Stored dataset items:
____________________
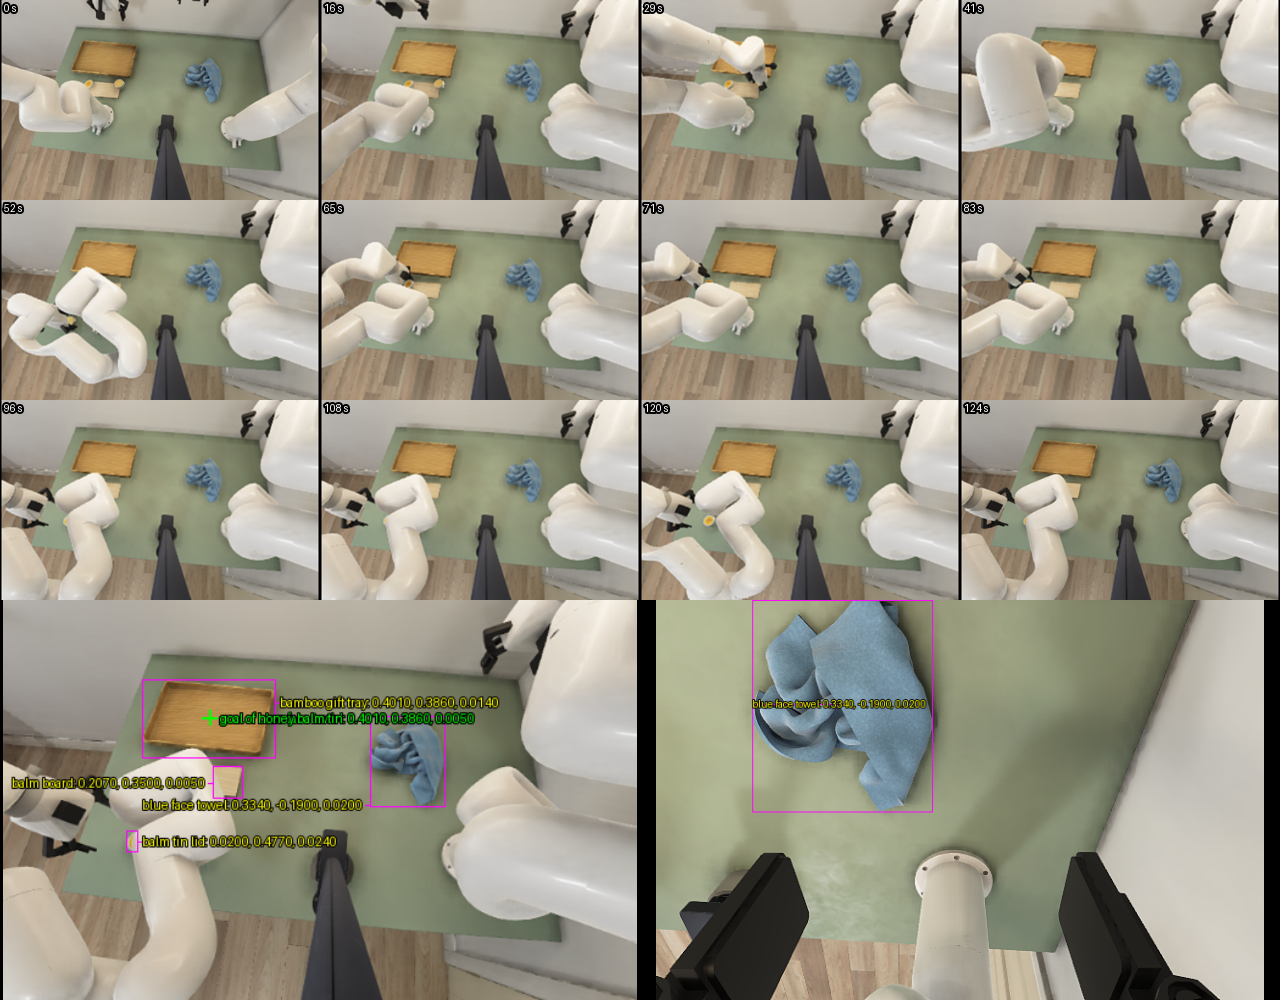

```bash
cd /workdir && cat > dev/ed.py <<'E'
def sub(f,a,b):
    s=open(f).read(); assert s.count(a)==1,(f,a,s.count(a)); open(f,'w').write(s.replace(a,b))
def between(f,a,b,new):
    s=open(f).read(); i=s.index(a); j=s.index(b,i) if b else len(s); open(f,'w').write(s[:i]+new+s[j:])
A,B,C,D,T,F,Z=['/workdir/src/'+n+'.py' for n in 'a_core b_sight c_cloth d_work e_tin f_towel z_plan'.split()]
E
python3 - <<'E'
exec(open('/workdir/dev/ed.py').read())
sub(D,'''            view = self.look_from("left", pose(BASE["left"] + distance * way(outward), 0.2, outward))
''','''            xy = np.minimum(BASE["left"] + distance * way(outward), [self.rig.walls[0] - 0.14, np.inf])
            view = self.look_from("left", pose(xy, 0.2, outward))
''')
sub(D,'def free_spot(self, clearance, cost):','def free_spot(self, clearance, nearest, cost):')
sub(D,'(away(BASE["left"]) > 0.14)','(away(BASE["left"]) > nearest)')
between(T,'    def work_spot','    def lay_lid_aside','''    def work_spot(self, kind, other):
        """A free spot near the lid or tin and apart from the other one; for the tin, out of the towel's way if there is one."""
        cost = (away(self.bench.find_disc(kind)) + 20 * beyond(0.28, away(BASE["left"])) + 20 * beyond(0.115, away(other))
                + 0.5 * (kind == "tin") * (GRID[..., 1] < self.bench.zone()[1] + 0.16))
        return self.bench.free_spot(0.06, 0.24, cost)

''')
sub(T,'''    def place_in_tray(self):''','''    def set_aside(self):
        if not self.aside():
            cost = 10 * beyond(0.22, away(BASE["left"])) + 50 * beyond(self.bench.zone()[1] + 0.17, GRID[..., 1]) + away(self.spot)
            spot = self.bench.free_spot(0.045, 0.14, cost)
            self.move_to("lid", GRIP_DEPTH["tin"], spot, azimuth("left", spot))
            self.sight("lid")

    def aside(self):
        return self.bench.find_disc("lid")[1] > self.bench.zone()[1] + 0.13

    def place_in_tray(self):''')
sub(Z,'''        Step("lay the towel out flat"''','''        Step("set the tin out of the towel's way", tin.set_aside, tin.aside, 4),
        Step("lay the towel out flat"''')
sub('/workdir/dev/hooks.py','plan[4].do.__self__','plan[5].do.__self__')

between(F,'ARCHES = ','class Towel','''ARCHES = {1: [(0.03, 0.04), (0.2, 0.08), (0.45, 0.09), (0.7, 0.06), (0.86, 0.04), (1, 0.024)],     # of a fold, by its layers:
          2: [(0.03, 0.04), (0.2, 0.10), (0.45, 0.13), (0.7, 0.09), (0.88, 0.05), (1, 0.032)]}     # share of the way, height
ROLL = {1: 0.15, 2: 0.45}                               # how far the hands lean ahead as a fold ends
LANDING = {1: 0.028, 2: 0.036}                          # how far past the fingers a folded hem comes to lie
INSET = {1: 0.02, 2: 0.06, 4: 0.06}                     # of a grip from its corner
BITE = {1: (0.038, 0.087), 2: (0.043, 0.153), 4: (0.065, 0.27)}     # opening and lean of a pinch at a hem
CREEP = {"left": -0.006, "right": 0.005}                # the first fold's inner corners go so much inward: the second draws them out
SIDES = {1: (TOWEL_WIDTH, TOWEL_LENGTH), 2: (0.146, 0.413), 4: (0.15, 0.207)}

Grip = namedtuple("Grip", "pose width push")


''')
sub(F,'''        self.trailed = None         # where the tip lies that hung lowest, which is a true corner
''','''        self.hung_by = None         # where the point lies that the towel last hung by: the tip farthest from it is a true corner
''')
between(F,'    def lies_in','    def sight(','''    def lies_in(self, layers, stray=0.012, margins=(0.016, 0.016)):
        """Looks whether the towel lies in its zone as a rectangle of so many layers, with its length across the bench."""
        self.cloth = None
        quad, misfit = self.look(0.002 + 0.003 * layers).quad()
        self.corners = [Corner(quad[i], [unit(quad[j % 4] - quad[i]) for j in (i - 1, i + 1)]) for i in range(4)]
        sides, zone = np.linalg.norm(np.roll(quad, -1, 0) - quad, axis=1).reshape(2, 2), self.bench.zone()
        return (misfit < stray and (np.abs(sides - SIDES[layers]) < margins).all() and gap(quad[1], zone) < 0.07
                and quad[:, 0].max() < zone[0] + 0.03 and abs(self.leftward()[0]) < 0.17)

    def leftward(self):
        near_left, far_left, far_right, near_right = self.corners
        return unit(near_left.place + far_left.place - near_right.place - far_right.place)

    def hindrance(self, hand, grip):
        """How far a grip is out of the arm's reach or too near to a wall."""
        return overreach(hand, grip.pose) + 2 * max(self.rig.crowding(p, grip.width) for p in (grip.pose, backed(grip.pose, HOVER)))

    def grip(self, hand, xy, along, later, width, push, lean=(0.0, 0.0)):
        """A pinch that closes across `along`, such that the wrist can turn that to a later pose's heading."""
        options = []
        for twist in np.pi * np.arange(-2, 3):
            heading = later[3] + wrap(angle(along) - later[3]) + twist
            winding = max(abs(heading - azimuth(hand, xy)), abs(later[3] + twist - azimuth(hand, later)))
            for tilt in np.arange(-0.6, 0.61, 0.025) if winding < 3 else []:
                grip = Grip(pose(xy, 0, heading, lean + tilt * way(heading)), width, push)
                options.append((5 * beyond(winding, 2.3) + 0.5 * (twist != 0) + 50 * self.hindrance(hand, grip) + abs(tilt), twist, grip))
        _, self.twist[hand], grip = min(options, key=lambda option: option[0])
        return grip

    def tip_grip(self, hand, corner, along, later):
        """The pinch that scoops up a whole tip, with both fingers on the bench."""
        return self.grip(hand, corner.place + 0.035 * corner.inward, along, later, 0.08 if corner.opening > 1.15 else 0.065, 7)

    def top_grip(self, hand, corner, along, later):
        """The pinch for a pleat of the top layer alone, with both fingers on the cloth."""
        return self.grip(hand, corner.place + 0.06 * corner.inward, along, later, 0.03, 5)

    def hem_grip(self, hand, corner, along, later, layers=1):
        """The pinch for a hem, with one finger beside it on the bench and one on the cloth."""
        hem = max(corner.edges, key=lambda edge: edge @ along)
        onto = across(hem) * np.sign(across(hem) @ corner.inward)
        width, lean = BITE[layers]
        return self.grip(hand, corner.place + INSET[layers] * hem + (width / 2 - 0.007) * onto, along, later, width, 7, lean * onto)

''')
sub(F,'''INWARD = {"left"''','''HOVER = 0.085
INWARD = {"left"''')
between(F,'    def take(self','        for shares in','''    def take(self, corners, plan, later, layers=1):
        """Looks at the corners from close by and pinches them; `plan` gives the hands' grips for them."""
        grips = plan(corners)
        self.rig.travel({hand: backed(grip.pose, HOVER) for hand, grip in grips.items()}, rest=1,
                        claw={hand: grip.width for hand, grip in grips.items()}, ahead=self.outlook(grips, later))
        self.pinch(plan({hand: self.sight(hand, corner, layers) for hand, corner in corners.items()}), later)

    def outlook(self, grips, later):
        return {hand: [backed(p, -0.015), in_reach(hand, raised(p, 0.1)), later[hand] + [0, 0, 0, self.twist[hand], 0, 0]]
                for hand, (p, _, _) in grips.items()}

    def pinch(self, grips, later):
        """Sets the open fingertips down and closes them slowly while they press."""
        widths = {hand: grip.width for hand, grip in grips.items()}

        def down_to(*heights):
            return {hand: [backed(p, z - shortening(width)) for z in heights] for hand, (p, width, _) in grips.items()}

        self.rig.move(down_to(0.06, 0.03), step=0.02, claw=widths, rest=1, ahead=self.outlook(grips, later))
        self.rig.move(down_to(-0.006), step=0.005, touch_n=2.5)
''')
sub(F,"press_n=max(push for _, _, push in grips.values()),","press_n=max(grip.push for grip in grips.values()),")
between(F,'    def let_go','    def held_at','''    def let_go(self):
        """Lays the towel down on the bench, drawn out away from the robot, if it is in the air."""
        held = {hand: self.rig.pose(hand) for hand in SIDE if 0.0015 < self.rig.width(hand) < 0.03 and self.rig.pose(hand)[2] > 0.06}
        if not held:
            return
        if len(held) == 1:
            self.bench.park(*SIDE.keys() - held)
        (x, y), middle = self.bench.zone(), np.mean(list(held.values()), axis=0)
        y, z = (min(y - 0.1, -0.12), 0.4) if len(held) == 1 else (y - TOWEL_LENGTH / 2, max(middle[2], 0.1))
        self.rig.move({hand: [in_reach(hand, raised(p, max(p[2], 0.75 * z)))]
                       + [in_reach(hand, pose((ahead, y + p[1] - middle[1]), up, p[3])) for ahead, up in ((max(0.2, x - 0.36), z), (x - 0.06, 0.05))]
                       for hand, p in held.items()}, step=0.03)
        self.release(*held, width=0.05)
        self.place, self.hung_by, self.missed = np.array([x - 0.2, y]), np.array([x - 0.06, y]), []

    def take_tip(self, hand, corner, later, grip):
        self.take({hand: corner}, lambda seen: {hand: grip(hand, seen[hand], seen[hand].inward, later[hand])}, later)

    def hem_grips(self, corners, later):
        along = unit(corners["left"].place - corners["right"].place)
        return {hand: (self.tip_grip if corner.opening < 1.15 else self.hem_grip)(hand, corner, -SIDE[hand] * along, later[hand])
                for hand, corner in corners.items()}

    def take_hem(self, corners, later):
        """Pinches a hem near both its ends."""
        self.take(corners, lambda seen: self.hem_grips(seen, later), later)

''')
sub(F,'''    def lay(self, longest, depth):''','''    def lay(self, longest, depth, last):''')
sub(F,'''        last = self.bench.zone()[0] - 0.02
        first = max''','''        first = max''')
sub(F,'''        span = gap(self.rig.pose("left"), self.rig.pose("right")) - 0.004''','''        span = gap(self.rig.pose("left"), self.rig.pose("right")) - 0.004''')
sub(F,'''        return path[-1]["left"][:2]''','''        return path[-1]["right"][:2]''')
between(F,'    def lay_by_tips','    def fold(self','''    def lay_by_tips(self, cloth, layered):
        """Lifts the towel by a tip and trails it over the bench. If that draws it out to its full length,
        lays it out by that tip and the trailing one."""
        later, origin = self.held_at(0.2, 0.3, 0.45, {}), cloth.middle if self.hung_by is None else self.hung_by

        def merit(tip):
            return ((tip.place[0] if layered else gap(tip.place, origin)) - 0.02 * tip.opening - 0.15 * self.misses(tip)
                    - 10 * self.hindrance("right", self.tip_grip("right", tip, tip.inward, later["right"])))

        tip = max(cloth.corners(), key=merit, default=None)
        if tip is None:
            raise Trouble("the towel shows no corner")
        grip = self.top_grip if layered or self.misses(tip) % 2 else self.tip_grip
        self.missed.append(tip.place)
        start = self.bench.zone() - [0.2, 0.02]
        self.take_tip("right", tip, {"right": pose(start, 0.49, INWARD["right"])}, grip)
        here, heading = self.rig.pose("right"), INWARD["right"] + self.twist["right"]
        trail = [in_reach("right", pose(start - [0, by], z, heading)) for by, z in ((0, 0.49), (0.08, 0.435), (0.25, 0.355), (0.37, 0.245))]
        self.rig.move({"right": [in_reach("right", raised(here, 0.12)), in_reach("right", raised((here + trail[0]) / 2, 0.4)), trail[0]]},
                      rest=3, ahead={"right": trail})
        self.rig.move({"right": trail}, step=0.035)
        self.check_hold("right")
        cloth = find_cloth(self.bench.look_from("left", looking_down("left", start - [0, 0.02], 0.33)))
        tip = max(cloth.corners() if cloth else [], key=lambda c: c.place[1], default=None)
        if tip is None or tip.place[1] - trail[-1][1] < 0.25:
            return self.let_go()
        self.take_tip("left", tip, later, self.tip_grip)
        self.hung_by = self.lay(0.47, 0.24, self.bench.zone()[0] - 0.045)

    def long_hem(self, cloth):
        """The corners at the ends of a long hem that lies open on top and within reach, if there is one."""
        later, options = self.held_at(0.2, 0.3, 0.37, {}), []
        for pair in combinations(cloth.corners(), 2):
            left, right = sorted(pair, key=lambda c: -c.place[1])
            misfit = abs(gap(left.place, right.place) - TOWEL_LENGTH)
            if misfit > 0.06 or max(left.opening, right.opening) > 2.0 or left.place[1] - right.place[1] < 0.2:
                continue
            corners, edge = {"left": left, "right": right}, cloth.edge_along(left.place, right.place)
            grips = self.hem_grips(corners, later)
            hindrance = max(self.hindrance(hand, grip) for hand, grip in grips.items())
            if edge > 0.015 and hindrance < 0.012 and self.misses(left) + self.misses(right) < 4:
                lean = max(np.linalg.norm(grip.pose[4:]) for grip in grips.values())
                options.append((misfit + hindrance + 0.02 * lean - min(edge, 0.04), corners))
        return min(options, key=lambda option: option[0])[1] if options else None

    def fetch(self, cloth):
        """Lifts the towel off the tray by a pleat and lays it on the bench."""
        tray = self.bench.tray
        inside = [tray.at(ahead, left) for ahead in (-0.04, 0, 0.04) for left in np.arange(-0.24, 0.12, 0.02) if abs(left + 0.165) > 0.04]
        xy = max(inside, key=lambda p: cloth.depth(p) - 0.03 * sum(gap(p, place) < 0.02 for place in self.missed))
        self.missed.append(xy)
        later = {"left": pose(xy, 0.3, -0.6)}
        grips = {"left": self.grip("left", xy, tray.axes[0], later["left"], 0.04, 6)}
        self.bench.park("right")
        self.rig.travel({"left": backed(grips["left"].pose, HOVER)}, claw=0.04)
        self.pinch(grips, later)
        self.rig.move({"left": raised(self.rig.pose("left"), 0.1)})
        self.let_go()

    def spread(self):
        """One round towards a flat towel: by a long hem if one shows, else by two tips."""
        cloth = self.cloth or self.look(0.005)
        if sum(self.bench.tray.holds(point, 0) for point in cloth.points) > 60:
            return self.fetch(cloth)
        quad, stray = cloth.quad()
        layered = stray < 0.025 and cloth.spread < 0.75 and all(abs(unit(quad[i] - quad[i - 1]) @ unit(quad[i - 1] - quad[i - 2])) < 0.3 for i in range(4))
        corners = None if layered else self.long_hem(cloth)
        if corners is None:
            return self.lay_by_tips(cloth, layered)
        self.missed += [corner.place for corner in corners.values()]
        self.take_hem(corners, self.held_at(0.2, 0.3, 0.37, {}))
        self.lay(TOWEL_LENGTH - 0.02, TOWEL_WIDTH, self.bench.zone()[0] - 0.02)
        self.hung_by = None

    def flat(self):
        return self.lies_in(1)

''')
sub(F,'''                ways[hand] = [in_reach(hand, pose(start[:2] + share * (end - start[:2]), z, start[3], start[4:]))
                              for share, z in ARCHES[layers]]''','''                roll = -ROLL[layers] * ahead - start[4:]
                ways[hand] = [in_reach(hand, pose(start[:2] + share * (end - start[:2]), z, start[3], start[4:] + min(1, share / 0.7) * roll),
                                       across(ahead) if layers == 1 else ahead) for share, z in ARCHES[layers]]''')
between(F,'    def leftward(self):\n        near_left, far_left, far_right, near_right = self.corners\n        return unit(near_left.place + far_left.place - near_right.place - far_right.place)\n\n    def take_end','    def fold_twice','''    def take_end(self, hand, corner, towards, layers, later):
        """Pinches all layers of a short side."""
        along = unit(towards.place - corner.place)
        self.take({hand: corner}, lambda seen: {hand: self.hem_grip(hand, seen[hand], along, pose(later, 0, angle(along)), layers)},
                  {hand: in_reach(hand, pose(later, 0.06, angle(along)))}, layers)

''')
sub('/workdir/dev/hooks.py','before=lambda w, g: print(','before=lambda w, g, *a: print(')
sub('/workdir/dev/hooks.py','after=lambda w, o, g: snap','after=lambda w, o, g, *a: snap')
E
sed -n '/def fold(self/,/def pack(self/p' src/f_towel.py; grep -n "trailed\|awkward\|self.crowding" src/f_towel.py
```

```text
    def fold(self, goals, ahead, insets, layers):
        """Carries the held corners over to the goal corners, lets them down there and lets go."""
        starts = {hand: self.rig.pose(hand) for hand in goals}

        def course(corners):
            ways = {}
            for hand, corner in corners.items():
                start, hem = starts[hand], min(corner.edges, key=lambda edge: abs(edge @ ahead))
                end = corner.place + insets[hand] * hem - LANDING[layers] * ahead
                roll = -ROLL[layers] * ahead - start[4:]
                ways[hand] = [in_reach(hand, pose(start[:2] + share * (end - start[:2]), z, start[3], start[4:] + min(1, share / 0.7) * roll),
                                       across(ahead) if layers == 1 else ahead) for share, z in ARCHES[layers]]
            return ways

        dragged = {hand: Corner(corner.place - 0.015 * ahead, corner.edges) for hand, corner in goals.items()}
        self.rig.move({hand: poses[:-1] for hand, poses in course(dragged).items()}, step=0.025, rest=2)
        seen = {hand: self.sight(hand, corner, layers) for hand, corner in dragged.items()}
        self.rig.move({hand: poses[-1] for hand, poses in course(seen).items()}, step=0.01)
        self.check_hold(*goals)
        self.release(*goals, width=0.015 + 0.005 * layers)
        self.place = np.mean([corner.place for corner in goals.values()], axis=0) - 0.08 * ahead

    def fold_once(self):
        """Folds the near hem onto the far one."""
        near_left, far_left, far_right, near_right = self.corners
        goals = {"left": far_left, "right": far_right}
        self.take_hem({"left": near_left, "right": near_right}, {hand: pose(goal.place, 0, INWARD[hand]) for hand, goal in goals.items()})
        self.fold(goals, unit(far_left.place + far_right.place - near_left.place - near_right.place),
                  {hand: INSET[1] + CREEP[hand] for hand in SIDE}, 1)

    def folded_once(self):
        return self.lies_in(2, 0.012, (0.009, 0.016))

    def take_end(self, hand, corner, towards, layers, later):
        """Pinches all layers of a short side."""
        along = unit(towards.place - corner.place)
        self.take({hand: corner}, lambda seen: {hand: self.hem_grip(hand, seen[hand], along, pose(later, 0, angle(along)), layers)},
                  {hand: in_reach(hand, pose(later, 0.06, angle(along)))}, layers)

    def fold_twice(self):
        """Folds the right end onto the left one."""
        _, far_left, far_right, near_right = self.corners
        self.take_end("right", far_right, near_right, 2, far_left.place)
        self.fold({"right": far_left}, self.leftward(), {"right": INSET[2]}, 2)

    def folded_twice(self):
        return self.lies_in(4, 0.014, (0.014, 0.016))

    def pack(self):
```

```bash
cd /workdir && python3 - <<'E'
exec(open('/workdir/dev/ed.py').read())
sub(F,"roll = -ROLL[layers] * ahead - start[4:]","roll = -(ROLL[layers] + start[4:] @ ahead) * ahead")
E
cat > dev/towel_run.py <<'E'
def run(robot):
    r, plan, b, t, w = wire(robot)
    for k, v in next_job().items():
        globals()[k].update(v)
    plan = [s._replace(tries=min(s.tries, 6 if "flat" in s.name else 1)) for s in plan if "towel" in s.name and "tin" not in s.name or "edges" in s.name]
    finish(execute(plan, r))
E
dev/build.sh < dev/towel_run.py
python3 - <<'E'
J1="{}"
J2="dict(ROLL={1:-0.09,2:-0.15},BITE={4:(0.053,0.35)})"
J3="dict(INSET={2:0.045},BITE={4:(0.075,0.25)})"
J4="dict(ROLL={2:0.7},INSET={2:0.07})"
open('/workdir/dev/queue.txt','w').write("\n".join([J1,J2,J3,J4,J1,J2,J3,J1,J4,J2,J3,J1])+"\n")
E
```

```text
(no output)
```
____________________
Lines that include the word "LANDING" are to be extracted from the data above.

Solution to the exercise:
LANDING = {1: 0.028, 2: 0.036}                          # how far past the fingers a folded hem comes to lie
                end = corner.place + insets[hand] * hem - LANDING[layers] * ahead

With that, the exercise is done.